Michel Sidibé, Directeur exécutif de l'ONUSIDA

Lors de son intervention à l'occasion de la cérémonie de lancement, le Directeur exécutif de l'ONUSIDA Michel Sidibé a qualifié la riposte au VIH du Maroc d'« exemplaire », puisqu'elle place clairement les individus au centre des efforts de développement national. Il a félicité le Maroc pour son rôle de pionnier régional dans la protection de la santé et des droits humains des populations vulnérables.

Le Maroc a été le premier pays arabe à mettre en place des programmes de réduction des risques pour les consommateurs de drogues injectables, notamment des programmes de traitement de substitution à la méthadone et des programmes aiguilles et seringues. L'expérience a montré que ces programmes sont essentiels à la prévention de la propagation du VIH parmi les populations les plus exposées.

M. Sidibé a cité dans ses remarques un nouveau système d'assistance médicale pour les populations à faible revenu du pays, baptisé RAMED (Régime d’assistance médicale des économiquement démunis). Dans le cadre du RAMED, 8,5 millions de Marocains vivant sous le seuil de pauvreté, soit un peu moins de 30 % de la population, vont bénéficier de la gratuité partielle ou totale des frais de traitement dans les hôpitaux publics. 

« Le RAMED représente une réforme importante pour la justice sociale et la redistribution des opportunités », a indiqué M. Sidibé. « Fournir une protection sociale aux populations vulnérables est une stratégie fondamentale dans la riposte au VIH », a-t-il ajouté.

Reconnaissance de la contribution de la Princesse Lalla Salma 

Plus tôt dans la journée, M. Sidibé avait rencontré la Princesse Lalla Salma du Maroc, épouse du Roi
Mohammed VI et Présidente de l'Association Lalla Salma de Lutte contre le Cancer, un organisme national à but non lucratif. Il a remercié la Princesse pour sa participation à la Réunion de haut niveau de l'Assemblée générale des Nations Unies sur le sida l'an dernier, ainsi que pour son action et son soutien permanents en faveur des programmes visant à améliorer la santé des femmes et des enfants. Ces dernières années, la Princesse a joué un rôle majeur dans la promotion de l'importance des services intégrés pour la santé reproductive et le cancer du col de l'utérus.

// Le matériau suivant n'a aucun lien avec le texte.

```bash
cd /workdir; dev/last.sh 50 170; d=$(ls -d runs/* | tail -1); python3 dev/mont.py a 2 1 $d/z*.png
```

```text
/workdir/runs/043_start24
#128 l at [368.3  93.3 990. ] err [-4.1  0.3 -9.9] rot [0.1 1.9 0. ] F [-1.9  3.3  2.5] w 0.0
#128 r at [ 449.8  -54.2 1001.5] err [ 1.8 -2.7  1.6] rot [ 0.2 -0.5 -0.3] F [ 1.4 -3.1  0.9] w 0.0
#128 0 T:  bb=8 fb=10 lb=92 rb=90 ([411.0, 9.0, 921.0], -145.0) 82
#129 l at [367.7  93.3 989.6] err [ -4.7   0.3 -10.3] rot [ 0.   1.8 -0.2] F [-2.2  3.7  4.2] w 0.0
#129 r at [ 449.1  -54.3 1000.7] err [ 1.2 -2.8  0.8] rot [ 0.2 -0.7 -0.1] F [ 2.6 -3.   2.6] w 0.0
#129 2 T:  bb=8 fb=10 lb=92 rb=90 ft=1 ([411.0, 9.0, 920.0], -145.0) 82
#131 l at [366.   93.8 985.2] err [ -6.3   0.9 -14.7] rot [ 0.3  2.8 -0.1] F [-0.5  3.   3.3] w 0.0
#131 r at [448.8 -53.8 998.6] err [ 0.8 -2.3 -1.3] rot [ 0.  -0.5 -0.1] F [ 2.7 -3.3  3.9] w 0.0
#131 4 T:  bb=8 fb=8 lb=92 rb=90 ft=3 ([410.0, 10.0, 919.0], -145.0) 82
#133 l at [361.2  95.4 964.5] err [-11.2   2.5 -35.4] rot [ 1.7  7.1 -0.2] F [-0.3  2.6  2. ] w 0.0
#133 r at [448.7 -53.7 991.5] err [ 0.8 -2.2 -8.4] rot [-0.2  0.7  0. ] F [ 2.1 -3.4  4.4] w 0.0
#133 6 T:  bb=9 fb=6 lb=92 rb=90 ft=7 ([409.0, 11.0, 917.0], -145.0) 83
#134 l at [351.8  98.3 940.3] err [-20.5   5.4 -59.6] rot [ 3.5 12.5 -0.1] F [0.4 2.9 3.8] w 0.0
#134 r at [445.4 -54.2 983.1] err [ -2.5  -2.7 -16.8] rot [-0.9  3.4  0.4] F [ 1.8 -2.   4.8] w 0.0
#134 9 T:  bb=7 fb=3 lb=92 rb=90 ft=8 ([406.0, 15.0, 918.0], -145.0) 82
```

Un appel à la baisse de la dépendance envers l'aide extérieure pour la lutte contre le VIH

Dans le cadre d'une réunion parallèle avec le Ministre marocain de la Santé, M. Sidibé a remercié ce dernier pour ses efforts en faveur de la défense de l'Initiative arabe de lutte contre le sida lors d'une récente conférence organisée en Jordanie. Cette nouvelle initiative devrait intensifier les efforts au niveau national et régional pour l'accomplissement des objectifs de la Déclaration politique de 2011 sur le sida.

Faisant remarquer que le Maroc s'appuie sur l'aide extérieure pour financer 50 % de sa riposte nationale au sida, M. Sidibé a invité les dirigeants du pays à assumer une plus grande part des investissements dans la lutte contre le VIH. « Le Maroc, tout comme l'ensemble du continent africain, a besoin d'un nouveau modèle de financement qui soit conçu et détenu par les pays africains », a-t-il déclaré.

Tout en insistant sur le fait que la grande majorité des médicaments contre le VIH prescrits en Afrique sont importés, M. Sidibé a plaidé pour une production locale de médicaments antirétroviraux. Il a évoqué la nécessité de mettre en place une agence de réglementation africaine unique pour les médicaments, afin d'assurer une mise en circulation plus rapide de médicaments de qualité garantie sur tout le continent.